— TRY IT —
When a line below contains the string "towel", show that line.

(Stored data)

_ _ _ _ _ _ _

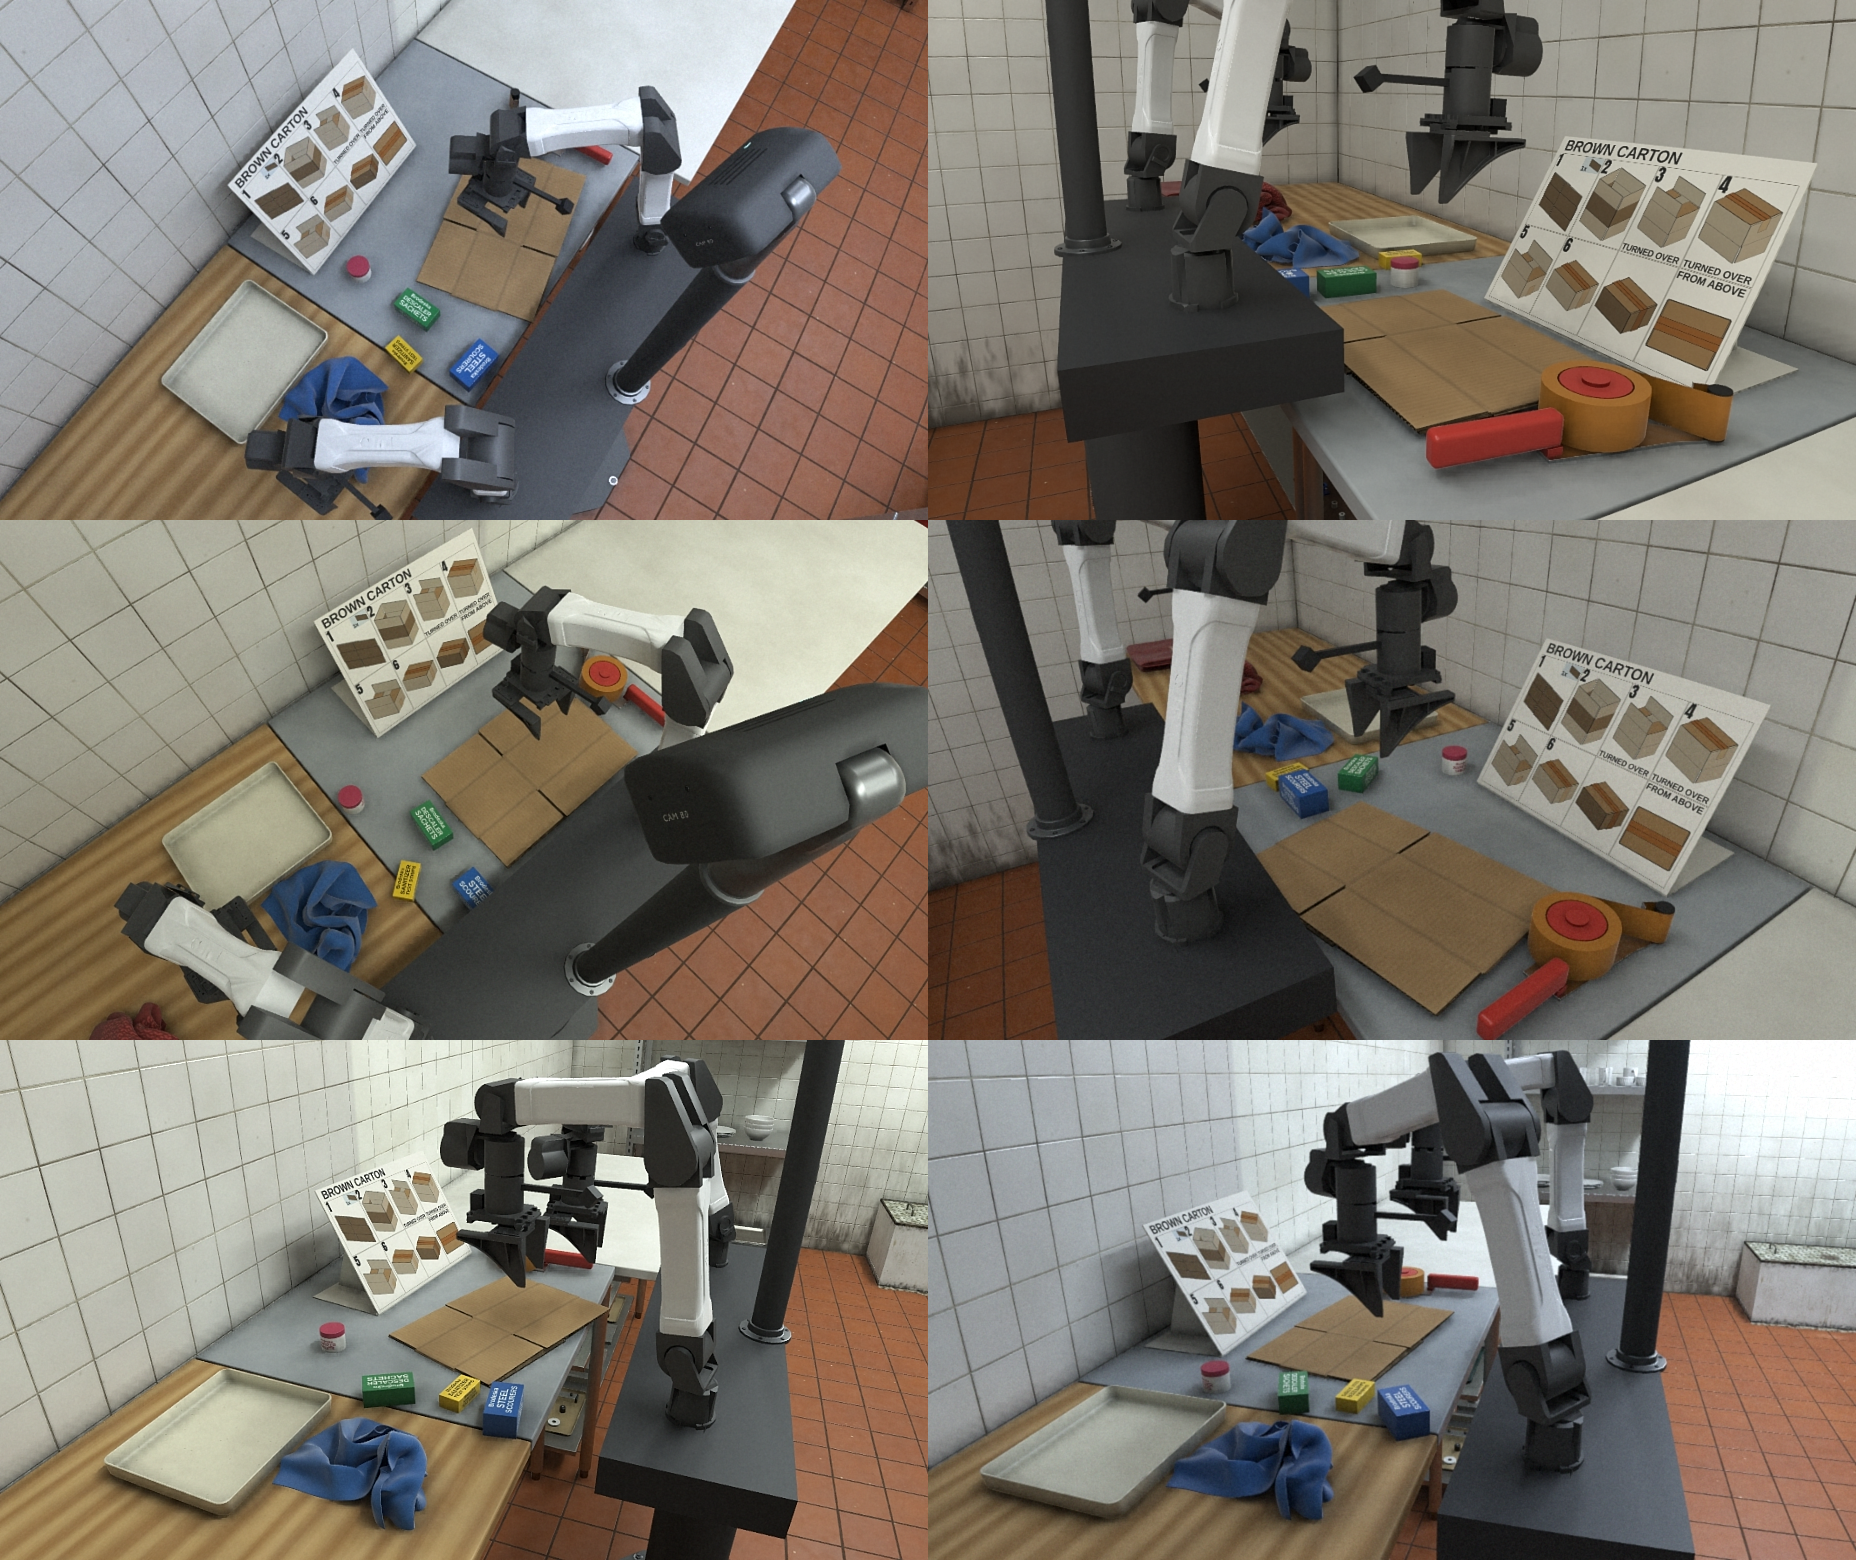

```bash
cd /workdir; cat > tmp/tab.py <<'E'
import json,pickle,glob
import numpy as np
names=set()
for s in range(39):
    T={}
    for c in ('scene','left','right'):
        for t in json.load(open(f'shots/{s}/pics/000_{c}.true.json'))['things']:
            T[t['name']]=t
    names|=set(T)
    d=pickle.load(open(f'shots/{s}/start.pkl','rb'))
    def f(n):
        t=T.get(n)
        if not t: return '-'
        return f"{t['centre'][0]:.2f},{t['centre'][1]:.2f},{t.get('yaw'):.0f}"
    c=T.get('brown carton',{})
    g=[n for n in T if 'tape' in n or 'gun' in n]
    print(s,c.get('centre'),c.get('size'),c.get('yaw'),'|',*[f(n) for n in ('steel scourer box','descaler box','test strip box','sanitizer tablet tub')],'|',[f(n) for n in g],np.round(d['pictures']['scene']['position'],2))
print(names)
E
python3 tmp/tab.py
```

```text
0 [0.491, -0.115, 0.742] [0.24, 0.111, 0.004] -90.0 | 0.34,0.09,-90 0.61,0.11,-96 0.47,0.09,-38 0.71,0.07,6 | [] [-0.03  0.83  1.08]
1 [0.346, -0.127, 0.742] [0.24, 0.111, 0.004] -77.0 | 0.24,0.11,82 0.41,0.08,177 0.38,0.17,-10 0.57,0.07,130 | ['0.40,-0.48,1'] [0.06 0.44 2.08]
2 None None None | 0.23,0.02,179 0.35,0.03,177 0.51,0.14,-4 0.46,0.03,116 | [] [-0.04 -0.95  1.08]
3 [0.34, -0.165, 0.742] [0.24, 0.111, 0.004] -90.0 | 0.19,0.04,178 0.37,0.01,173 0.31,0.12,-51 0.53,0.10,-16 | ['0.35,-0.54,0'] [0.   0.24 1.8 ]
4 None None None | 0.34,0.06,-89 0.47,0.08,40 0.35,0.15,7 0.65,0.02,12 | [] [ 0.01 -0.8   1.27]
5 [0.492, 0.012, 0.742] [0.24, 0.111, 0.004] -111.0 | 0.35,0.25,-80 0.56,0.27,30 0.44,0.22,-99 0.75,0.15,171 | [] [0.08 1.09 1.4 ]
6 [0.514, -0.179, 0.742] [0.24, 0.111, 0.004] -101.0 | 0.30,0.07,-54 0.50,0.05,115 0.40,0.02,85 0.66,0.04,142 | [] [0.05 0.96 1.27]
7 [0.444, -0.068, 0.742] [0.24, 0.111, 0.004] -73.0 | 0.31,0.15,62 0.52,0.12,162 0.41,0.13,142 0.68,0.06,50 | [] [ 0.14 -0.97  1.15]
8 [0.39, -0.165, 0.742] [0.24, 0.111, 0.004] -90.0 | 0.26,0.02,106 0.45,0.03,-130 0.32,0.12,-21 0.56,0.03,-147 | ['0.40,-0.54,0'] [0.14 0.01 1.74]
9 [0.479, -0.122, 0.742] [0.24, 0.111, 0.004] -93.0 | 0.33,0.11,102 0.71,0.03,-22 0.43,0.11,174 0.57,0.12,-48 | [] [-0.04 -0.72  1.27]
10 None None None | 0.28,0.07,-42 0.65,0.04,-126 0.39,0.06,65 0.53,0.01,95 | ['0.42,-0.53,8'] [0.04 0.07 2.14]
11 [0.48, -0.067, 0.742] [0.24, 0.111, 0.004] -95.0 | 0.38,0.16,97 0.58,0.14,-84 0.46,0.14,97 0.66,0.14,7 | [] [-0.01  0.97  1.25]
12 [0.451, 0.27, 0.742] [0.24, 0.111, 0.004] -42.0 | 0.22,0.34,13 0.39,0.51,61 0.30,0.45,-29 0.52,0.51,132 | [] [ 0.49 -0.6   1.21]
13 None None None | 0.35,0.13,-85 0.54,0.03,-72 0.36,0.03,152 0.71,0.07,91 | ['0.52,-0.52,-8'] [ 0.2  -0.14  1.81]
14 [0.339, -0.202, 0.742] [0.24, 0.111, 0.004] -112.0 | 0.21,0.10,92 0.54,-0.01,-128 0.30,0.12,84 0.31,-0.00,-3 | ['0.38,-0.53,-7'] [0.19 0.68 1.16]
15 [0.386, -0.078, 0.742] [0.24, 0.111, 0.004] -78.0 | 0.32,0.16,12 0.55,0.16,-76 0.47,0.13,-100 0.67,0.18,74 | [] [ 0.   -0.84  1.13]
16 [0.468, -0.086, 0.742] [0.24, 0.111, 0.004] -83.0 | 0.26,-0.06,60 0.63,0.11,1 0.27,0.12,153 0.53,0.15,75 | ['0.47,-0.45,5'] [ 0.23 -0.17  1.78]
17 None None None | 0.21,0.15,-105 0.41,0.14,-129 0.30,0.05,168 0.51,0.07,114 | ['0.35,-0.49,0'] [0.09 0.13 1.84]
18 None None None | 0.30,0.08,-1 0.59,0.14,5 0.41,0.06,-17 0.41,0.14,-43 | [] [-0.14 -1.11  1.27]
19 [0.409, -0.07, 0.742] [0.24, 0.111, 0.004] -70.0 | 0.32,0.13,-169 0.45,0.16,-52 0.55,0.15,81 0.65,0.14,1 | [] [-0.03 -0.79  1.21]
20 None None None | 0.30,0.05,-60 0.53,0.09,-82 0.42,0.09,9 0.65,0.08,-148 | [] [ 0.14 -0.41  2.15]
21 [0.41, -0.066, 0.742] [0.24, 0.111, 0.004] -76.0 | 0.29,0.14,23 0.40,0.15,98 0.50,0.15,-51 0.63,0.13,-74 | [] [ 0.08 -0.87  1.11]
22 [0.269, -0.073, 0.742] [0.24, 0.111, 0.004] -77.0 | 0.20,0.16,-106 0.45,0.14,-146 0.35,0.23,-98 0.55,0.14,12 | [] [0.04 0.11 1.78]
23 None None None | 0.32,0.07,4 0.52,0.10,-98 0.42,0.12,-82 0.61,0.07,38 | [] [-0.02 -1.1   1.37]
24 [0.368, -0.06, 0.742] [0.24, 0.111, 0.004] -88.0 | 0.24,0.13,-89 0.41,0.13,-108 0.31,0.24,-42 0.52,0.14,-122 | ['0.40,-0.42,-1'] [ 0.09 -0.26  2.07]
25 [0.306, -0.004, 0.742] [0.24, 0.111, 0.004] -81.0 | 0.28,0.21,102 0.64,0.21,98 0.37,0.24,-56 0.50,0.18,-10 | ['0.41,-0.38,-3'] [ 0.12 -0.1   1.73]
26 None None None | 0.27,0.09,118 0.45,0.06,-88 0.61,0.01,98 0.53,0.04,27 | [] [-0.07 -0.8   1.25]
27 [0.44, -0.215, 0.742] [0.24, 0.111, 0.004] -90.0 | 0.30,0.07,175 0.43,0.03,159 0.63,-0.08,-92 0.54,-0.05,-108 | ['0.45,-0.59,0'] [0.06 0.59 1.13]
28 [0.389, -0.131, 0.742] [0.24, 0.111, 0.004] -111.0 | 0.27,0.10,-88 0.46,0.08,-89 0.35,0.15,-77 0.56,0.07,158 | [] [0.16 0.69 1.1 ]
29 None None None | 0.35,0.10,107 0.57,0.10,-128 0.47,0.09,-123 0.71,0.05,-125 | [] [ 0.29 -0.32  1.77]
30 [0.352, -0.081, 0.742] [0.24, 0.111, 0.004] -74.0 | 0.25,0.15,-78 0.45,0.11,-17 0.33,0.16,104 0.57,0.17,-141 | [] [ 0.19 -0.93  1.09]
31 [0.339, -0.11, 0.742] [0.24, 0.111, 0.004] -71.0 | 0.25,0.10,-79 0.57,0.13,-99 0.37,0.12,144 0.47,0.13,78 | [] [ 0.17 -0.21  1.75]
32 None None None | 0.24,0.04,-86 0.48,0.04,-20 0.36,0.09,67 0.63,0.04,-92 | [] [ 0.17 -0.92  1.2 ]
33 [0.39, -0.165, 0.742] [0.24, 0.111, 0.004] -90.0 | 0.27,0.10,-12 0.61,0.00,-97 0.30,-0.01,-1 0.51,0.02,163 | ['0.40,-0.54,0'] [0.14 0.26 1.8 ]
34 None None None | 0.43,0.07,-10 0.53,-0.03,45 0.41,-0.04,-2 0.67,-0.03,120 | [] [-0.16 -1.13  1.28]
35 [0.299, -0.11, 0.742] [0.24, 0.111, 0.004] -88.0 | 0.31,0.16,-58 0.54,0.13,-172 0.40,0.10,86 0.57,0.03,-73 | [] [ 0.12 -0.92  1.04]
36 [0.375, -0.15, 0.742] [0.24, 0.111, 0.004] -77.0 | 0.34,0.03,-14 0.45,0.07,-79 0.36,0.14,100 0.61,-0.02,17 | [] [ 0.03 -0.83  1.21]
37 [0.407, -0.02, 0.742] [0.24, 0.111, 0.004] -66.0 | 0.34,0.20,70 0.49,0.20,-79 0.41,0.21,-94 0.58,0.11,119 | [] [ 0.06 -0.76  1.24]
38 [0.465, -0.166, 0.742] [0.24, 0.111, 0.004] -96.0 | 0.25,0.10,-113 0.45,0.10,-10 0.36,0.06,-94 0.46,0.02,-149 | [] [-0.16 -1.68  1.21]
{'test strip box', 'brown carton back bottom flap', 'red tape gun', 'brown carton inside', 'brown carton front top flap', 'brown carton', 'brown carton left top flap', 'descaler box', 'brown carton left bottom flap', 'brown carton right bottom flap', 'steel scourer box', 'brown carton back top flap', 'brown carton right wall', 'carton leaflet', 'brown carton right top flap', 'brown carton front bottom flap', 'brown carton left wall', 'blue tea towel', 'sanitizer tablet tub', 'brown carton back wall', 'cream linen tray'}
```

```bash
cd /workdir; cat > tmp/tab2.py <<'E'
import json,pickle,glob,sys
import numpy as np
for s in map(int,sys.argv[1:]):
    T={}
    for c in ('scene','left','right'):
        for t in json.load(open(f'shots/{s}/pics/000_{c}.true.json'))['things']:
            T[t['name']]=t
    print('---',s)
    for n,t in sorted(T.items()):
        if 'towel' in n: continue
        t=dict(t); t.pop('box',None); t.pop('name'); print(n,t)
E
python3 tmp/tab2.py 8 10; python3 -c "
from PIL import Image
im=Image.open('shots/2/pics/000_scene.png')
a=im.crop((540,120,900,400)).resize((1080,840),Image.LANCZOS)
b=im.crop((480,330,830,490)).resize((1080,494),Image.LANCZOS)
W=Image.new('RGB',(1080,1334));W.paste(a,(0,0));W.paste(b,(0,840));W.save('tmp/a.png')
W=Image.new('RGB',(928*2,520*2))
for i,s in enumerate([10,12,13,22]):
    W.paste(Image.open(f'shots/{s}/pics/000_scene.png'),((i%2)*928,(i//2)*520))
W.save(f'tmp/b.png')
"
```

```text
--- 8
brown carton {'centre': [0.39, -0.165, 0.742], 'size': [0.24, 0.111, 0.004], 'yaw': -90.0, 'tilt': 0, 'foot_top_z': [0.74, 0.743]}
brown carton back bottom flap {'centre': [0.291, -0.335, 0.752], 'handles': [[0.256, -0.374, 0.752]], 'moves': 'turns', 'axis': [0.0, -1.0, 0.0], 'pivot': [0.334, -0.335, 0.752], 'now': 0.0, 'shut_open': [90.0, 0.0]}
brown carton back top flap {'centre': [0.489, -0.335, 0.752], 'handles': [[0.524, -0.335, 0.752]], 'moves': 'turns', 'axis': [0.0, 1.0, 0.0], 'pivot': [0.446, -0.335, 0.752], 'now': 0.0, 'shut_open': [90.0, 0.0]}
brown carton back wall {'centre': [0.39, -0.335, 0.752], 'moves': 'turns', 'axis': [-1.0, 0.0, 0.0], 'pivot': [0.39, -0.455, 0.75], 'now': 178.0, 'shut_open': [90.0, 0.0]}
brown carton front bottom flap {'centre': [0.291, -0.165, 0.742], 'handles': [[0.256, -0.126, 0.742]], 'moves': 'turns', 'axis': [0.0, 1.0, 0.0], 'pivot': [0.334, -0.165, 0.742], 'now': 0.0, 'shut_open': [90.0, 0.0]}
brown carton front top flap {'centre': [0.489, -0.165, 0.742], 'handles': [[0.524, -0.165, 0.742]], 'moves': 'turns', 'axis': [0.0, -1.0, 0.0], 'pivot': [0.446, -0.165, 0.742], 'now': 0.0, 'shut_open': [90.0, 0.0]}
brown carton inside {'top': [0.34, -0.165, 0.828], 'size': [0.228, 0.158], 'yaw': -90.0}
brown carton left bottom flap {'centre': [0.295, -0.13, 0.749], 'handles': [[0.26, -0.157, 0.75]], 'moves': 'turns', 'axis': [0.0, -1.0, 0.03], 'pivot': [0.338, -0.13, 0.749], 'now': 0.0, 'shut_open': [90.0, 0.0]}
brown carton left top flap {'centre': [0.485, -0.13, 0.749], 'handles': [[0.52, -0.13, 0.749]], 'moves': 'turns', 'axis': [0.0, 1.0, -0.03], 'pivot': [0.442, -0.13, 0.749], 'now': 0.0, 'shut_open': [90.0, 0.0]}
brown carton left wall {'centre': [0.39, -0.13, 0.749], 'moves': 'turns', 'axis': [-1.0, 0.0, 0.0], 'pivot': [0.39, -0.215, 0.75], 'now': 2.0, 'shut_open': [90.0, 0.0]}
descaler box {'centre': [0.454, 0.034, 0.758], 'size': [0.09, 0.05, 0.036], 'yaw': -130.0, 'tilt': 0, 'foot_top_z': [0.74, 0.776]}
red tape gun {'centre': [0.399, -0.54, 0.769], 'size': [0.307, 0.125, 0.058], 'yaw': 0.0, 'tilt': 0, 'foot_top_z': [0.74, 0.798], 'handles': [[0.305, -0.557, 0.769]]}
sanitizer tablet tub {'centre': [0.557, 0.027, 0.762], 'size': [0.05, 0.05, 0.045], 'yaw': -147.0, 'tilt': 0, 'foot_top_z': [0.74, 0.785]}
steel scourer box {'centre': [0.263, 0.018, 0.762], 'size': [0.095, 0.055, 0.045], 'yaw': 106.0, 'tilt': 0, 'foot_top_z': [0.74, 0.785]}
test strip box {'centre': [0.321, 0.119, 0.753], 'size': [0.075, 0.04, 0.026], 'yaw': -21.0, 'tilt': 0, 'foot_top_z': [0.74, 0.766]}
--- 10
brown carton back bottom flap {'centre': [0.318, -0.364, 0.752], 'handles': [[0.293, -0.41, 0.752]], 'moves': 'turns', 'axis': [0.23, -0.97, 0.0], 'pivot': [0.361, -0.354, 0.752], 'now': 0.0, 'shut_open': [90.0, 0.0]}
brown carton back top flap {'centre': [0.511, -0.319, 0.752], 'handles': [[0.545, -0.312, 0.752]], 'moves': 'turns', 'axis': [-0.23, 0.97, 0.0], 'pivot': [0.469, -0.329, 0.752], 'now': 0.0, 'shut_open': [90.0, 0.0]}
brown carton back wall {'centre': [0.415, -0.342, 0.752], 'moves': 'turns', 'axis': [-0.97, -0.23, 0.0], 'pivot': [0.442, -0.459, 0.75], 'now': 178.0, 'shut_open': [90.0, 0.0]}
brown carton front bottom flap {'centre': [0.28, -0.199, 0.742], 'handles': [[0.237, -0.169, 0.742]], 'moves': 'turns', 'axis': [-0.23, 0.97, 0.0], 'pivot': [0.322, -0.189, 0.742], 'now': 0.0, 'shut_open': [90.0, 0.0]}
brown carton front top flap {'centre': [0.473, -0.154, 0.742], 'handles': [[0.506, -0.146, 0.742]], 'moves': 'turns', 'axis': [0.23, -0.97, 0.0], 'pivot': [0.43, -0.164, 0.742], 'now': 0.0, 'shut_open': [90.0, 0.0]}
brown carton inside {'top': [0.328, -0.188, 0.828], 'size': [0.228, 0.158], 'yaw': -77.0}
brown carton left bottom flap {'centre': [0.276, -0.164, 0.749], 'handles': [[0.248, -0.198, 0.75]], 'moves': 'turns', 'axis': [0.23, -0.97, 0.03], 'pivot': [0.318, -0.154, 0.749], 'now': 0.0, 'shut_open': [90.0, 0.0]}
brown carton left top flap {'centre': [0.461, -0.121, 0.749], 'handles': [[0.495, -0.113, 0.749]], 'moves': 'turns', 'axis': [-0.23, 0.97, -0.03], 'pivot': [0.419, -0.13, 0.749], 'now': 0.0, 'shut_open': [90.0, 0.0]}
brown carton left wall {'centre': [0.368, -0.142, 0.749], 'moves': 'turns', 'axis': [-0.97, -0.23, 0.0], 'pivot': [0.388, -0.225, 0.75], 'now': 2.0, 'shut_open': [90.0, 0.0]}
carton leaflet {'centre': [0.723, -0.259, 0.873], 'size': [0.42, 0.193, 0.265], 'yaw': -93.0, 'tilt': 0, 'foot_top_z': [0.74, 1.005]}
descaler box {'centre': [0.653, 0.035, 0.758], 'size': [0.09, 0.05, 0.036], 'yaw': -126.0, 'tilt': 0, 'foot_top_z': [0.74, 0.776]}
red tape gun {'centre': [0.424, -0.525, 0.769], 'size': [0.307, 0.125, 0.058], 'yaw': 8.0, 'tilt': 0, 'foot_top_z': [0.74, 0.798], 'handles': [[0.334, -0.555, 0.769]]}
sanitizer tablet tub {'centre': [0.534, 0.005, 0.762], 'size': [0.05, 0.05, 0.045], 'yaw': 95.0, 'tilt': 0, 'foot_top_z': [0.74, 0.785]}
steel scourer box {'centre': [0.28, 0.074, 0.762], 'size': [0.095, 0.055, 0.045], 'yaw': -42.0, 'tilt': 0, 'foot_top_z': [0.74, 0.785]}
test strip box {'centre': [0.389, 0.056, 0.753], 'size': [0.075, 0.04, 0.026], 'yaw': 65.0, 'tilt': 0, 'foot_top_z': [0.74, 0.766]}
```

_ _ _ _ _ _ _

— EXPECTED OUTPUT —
{'test strip box', 'brown carton back bottom flap', 'red tape gun', 'brown carton inside', 'brown carton front top flap', 'brown carton', 'brown carton left top flap', 'descaler box', 'brown carton left bottom flap', 'brown carton right bottom flap', 'steel scourer box', 'brown carton back top flap', 'brown carton right wall', 'carton leaflet', 'brown carton right top flap', 'brown carton front bottom flap', 'brown carton left wall', 'blue tea towel', 'sanitizer tablet tub', 'brown carton back wall', 'cream linen tray'}
        if 'towel' in n: continue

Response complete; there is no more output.